Crystal Carpenter v. Opportunity Financial, LLC

CourtCourt of Appeals for the Ninth Circuit
DecidedMarch 21, 2024
Docket23-55553
StatusUnpublished

This text of Crystal Carpenter v. Opportunity Financial, LLC (Crystal Carpenter v. Opportunity Financial, LLC) is published on Counsel Stack Legal Research, covering Court of Appeals for the Ninth Circuit primary law. Counsel Stack provides free access to over 12 million legal documents including statutes, case law, regulations, and constitutions.

Bluebook
Crystal Carpenter v. Opportunity Financial, LLC, (9th Cir. 2024).

Opinion

NOT FOR PUBLICATION FILED UNITED STATES COURT OF APPEALS MAR 21 2024 MOLLY C. DWYER, CLERK U.S. COURT OF APPEALS FOR THE NINTH CIRCUIT

CRYSTAL CARPENTER, an individual on No. 23-55553 behalf of herself, the public, and all persons similarly situated; JORDAN CASON, an D.C. No. individual on behalf of herself, the public, 2:21-cv-09875-FLA-E and all persons similarly situated,

Plaintiffs-Appellees, MEMORANDUM*

v.

OPPORTUNITY FINANCIAL, LLC, a limited liability company,

Defendant-Appellant,

and

JOHN DOES, 1-10,

Defendant.

Appeal from the United States District Court for the Central District of California Fernando L. Aenlle-Rocha, District Judge, Presiding

Argued and Submitted February 13, 2024 Pasadena, California

* This disposition is not appropriate for publication and is not precedent except as provided by Ninth Circuit Rule 36-3. Before: CALLAHAN and IKUTA, Circuit Judges, and LASNIK,** District Judge.
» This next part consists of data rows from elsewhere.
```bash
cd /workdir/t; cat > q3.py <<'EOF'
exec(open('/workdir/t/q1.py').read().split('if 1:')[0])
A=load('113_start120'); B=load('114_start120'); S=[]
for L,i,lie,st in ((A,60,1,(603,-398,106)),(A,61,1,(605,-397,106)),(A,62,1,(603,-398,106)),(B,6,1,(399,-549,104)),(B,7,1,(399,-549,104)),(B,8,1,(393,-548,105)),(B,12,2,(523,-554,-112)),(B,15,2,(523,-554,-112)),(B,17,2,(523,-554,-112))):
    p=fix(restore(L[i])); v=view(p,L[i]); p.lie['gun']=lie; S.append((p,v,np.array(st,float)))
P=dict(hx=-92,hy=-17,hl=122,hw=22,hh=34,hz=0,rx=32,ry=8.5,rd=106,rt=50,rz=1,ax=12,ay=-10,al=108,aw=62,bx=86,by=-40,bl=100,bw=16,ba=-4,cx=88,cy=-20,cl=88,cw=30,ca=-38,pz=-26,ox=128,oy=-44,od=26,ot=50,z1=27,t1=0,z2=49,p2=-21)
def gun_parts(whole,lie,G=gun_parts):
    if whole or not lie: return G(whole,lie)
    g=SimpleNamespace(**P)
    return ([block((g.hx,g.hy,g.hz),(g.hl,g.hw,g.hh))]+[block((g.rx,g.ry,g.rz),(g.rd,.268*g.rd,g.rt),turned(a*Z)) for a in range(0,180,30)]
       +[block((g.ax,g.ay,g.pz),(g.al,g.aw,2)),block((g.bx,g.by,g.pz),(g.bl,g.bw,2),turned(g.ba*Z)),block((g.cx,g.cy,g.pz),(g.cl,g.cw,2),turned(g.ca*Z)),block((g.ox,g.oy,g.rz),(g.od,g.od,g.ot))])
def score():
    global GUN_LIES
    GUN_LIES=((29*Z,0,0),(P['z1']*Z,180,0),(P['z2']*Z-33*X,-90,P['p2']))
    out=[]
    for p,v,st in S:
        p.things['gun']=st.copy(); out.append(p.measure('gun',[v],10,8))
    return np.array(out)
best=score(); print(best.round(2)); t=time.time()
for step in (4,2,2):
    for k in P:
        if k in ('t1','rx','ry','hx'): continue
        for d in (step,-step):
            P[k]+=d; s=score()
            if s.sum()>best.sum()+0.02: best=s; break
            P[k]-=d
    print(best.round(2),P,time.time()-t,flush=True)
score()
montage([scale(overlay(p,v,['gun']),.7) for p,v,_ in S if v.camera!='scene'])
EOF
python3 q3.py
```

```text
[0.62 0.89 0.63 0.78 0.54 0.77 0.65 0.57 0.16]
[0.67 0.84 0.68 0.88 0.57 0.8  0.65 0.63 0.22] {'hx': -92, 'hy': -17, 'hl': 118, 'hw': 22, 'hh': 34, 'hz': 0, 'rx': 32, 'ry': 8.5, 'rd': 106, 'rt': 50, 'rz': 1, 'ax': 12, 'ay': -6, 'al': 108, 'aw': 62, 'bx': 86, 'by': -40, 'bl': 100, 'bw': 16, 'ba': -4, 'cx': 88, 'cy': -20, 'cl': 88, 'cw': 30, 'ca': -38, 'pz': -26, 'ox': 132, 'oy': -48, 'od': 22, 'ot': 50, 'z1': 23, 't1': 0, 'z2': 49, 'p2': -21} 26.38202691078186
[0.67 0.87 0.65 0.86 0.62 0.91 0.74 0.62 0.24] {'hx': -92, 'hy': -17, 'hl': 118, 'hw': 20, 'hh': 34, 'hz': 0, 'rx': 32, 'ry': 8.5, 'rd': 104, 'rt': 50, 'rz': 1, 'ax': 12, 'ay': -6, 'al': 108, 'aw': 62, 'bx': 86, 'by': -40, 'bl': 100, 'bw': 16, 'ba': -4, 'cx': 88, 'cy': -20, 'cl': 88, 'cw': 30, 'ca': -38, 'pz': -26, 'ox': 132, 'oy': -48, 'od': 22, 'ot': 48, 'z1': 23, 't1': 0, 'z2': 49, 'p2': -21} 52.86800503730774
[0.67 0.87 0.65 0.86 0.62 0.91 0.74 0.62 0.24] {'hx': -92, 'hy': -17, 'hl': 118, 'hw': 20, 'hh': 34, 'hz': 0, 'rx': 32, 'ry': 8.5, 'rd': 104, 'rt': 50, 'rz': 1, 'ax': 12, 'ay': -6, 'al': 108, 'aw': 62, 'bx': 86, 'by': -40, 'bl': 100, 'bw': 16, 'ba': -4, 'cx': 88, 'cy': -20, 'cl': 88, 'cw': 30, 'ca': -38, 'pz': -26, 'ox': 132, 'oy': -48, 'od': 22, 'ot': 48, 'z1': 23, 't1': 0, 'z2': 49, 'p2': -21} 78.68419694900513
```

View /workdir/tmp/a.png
Crystal Carpenter and Jordan Cason (collectively, “Carpenter”) entered into

loan agreements with FinWise Bank that are serviced by Opportunity Financial

LLC (“OppFi”). The loan agreements provide for an annual interest rate of

159.56% and include an arbitration clause stating that “governs all ‘Claims’ of one

party against another” but “DOES NOT include claims related to the validity,

enforceability, coverage or scope of this Clause. Those claims shall be determined

by a court.” The loan agreement also includes a choice of law provision stating

that the loan “is governed by federal law and the laws of the State of Utah, except

that the Arbitration Clause is governed by the Federal Arbitration Act.” The

arbitration clause, in turn, provides that the arbitrator “must apply substantive law

consistent with the FAA.”

Carpenter filed a putative class action lawsuit alleging that OppFi issued

usurious loans in violation of California and federal law, and OppFi moved to

compel arbitration. The district court denied OppFi’s motion, finding the

arbitration clause unconscionable under California law, which requires a showing

of both procedural and substantive unconscionability. OTO, L.L.C. v. Kho, 447

P.3d 680, 689–90 (Cal. 2019). We have jurisdiction under 9 U.S.C. § 16, and we

** The Honorable Robert S. Lasnik, United States District Judge for the Western District of Washington, sitting by designation.

2 review de novo a district court’s decision to deny a motion to compel arbitration.

Holley-Gallegly v. TA Operating, LLC, 74 F.4th 997, 1000 (9th Cir. 2023). We

vacate the denial of OppFi’s motion and direct the district court to refer this matter

to arbitration.

1. The district court held that the arbitration clause is substantively

unconscionable because it requires that the arbitrator apply Utah law to the loan

agreement pursuant to the agreement’s choice of law provision. According to the

district court, doing so would allegedly “eliminate the substantive basis for

[Carpenter’s] claims.” The district court erred in making this determination

because application of the loan agreement’s choice of law provision “must be

decided in the first instance by the arbitrator.” Vimar Seguros y Reaseguros, S.A.

v. M/V Sky Reefer, 515 U.S. 528, 540–41 (1995) (holding that district courts may

not speculate what substantive law an arbitrator “might apply”).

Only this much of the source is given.